In diesem Projekt wird eine energieneutrale Klärschlammverwertungsanlage entwickelt, die mittels superkritischen Wassers Teile des Klärschlamms in Gas umwandelt. Dieses Gas wird wiederum genutzt, um den Umwandlungsprozess mit Energie zu versorgen.

Während in den ca. 25.000 größeren Kläranlagen der 27 EU-Staaten bislang nur ca. 25 – 40 % der im Klärschlamm enthaltenen Energie zurückgewonnen werden können, rechnet man bei diesem Projekt mit einer Rückgewinnung von 100 % (energieneutral). Der Umwandlungsprozess ist zudem CO2-neutral.

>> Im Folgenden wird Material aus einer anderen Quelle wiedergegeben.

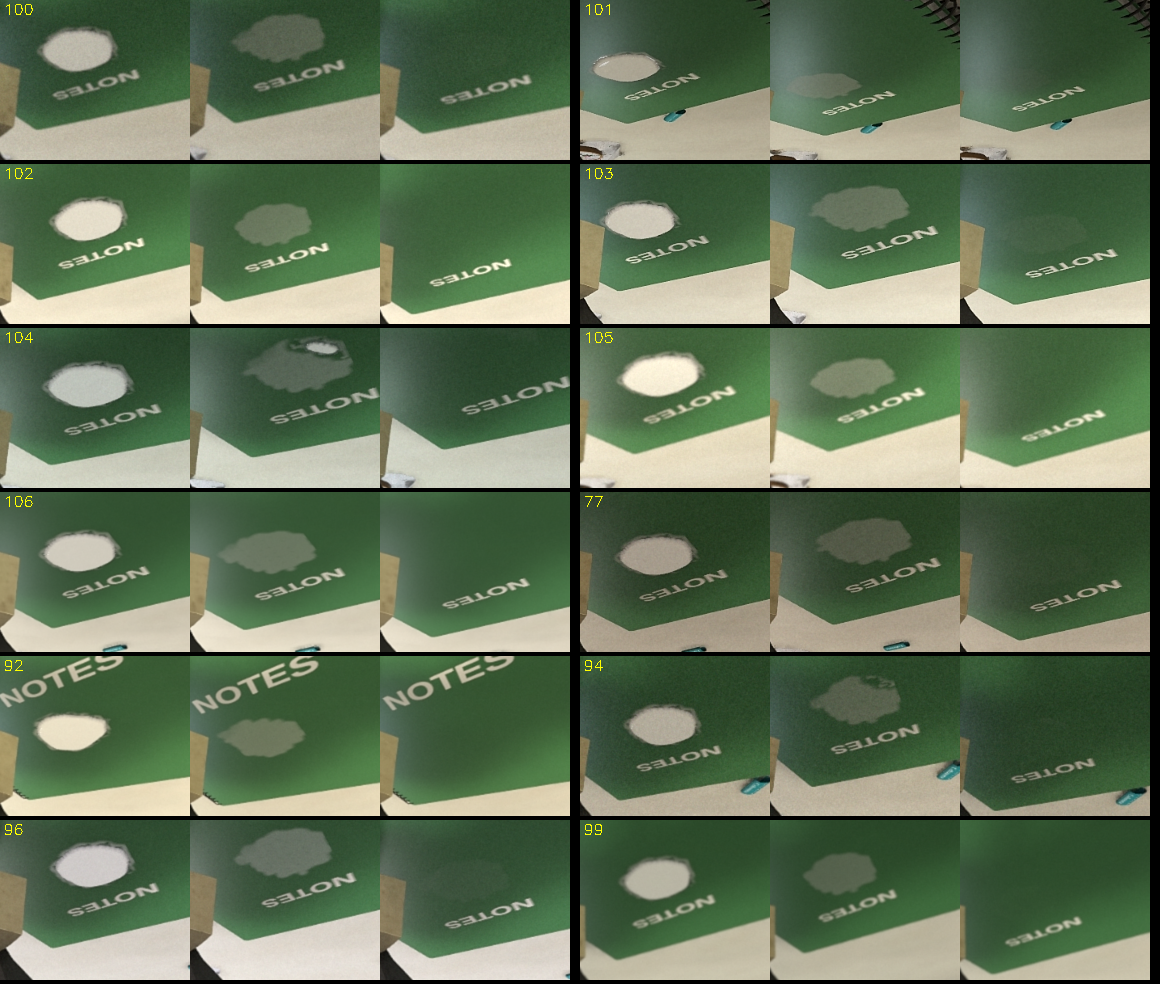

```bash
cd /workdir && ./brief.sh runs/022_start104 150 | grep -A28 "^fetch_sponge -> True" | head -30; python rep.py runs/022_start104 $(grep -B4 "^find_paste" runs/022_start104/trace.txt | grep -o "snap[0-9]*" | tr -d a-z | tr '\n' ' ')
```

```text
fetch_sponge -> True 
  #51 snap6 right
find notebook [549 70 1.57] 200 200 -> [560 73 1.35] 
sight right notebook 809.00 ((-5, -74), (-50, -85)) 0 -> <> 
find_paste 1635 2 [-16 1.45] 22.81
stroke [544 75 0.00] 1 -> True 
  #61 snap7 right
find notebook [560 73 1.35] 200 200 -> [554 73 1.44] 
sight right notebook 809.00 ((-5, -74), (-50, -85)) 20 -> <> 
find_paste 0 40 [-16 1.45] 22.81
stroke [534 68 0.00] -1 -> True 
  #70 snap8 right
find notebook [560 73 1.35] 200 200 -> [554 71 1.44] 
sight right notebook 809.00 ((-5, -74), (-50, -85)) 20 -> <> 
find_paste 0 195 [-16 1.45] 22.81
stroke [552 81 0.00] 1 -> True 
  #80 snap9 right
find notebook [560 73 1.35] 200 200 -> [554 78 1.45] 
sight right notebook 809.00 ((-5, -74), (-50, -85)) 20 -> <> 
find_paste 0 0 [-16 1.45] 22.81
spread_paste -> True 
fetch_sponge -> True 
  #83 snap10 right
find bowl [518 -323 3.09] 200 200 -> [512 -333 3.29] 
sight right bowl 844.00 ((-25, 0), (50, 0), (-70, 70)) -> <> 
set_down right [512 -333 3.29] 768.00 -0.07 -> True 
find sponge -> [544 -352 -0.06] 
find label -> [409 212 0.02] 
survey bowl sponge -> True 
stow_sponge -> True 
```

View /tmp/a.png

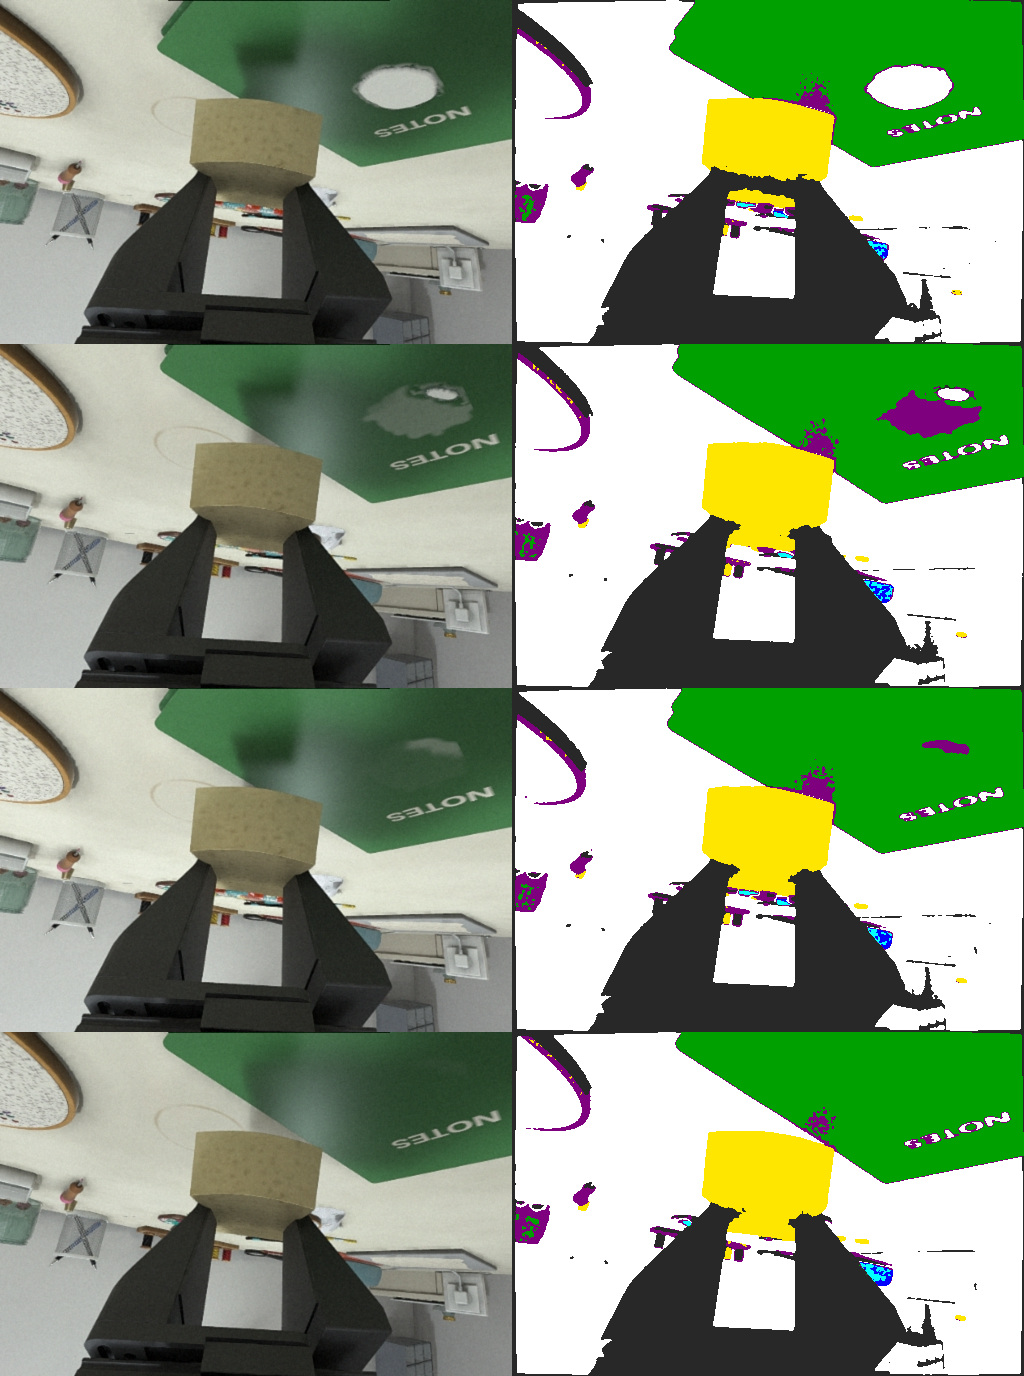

Die Technologie beruht auf dem hervorragenden Oxidationsverhalten von superkritischem Wasser gegenüber Biomasse. Als superkritisches Wasser wird ein Zustand des Wassers bei einer Temperatur von ca. 600 °C und einem Druck von 300 bar bezeichnet. Die Bestandteile des superkritischen Wassers, insbesondere die kohlenstoffhaltigen Substanzen, verbrennen zu CO2, CO, CH4 und H2. Dieser exotherme Vorgang liefert ausreichend Energie zur Versorgung der gesamten Kläranlage.

Etwa 99,9 % der Bioenergie im Klärschlamm wird in verwertbare Gase umgewandelt. Ca. 20 % davon werden für die Kläranlage selbst genutzt, der Rest steht anderen Anwendungen zur Verfügung.
Für dieses Verfahren wird primärer und sekundärer Klärschlamm verwendet, was anaerobe Faulprozesse, Wasserentzug und Schlammtrocknung überflüssig macht.
 
Die Aufgabe von FELUWA in diesem Projekt besteht im Wesentlichen darin, den Klärschlamm in den Reaktor zu fördern. Da der Oxidationsprozess mit kritischem Wasser erfolgt, muss der Druck mindestens 300 bar betragen. Dementsprechend ist ein geeignetes Pumpsystem zu entwickeln, das neben dem hohen Druck auch die spezielle Konsistenz des Klärschlamms abdeckt. Die Zusammensetzung des Klärschlamms, insbesondere Konzentration und Viskosität, sind Teil der Untersuchungen im Gesamtprojekt. Dabei geht es einerseits um die Pumpfähigkeit des Klärschlamms, andererseits um dessen Verhalten innerhalb des SCAR-Reaktors. Die Pumpe muss so angepasst oder entwickelt werden, dass sie diese sehr unterschiedlichen Medien pumpen kann. Das Pumpsystem wird im Labormaßstab getestet. Anschließend erfolgen die Auslegung und das Design des Pumpsystems für den industriellen Maßstab.